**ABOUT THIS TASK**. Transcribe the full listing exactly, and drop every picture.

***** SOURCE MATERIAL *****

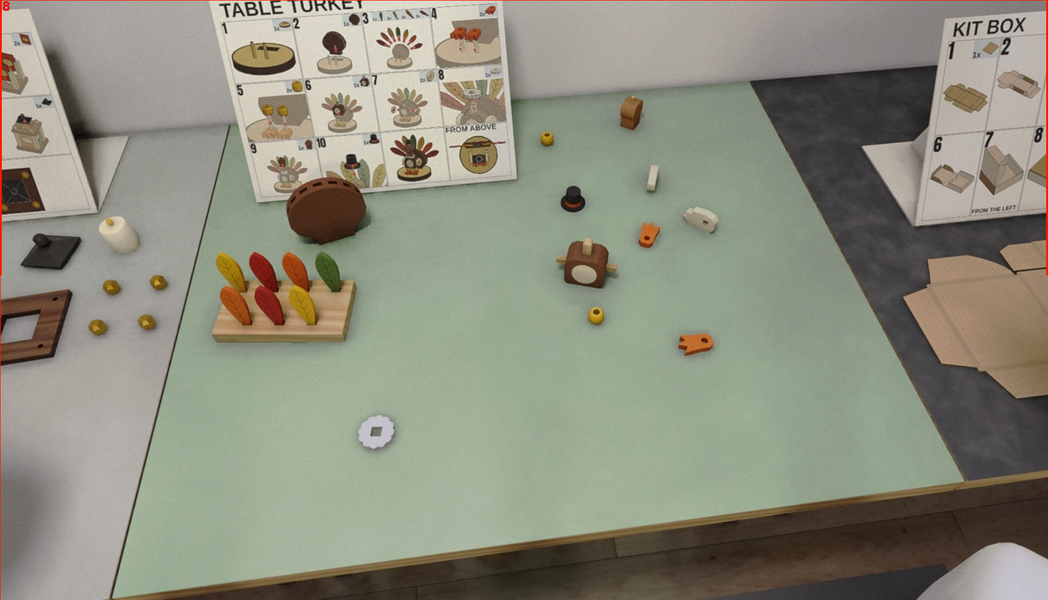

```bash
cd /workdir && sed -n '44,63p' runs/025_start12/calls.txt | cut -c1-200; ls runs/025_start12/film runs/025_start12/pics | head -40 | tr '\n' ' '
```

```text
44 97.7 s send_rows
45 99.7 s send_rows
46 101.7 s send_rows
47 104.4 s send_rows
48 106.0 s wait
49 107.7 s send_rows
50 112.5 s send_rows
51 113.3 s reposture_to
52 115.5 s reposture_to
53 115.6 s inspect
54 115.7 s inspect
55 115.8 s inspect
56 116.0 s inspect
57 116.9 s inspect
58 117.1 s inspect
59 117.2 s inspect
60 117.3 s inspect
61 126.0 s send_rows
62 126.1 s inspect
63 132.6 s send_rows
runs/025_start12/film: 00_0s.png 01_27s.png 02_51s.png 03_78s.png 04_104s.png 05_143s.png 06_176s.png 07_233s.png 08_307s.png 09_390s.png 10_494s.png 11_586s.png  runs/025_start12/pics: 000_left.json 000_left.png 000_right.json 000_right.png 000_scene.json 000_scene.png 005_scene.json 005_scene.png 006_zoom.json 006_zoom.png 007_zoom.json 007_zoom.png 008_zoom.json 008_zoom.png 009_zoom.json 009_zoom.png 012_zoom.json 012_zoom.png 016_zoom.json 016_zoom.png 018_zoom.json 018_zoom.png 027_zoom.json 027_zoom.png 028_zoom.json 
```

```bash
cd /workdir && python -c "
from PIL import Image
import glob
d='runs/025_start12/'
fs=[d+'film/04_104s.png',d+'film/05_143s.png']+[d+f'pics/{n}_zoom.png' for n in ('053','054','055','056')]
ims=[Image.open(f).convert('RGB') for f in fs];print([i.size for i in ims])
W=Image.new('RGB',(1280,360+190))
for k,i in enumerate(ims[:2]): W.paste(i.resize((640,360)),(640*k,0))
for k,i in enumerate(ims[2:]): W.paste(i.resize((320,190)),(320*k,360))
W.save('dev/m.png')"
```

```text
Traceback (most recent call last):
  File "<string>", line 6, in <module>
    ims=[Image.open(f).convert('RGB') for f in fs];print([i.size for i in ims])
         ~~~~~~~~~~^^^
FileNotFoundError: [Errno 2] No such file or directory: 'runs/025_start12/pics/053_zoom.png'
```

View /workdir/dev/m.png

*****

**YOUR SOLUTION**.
```bash
cd /workdir && sed -n '44,63p' runs/025_start12/calls.txt | cut -c1-200; ls runs/025_start12/film runs/025_start12/pics | head -40 | tr '\n' ' '
```

```text
44 97.7 s send_rows
45 99.7 s send_rows
46 101.7 s send_rows
47 104.4 s send_rows
48 106.0 s wait
49 107.7 s send_rows
50 112.5 s send_rows
51 113.3 s reposture_to
52 115.5 s reposture_to
53 115.6 s inspect
54 115.7 s inspect
55 115.8 s inspect
56 116.0 s inspect
57 116.9 s inspect
58 117.1 s inspect
59 117.2 s inspect
60 117.3 s inspect
61 126.0 s send_rows
62 126.1 s inspect
63 132.6 s send_rows
runs/025_start12/film: 00_0s.png 01_27s.png 02_51s.png 03_78s.png 04_104s.png 05_143s.png 06_176s.png 07_233s.png 08_307s.png 09_390s.png 10_494s.png 11_586s.png  runs/025_start12/pics: 000_left.json 000_left.png 000_right.json 000_right.png 000_scene.json 000_scene.png 005_scene.json 005_scene.png 006_zoom.json 006_zoom.png 007_zoom.json 007_zoom.png 008_zoom.json 008_zoom.png 009_zoom.json 009_zoom.png 012_zoom.json 012_zoom.png 016_zoom.json 016_zoom.png 018_zoom.json 018_zoom.png 027_zoom.json 027_zoom.png 028_zoom.json 
```

```bash
cd /workdir && python -c "
from PIL import Image
import glob
d='runs/025_start12/'
fs=[d+'film/04_104s.png',d+'film/05_143s.png']+[d+f'pics/{n}_zoom.png' for n in ('053','054','055','056')]
ims=[Image.open(f).convert('RGB') for f in fs];print([i.size for i in ims])
W=Image.new('RGB',(1280,360+190))
for k,i in enumerate(ims[:2]): W.paste(i.resize((640,360)),(640*k,0))
for k,i in enumerate(ims[2:]): W.paste(i.resize((320,190)),(320*k,360))
W.save('dev/m.png')"
```

```text
Traceback (most recent call last):
  File "<string>", line 6, in <module>
    ims=[Image.open(f).convert('RGB') for f in fs];print([i.size for i in ims])
         ~~~~~~~~~~^^^
FileNotFoundError: [Errno 2] No such file or directory: 'runs/025_start12/pics/053_zoom.png'
```

View /workdir/dev/m.png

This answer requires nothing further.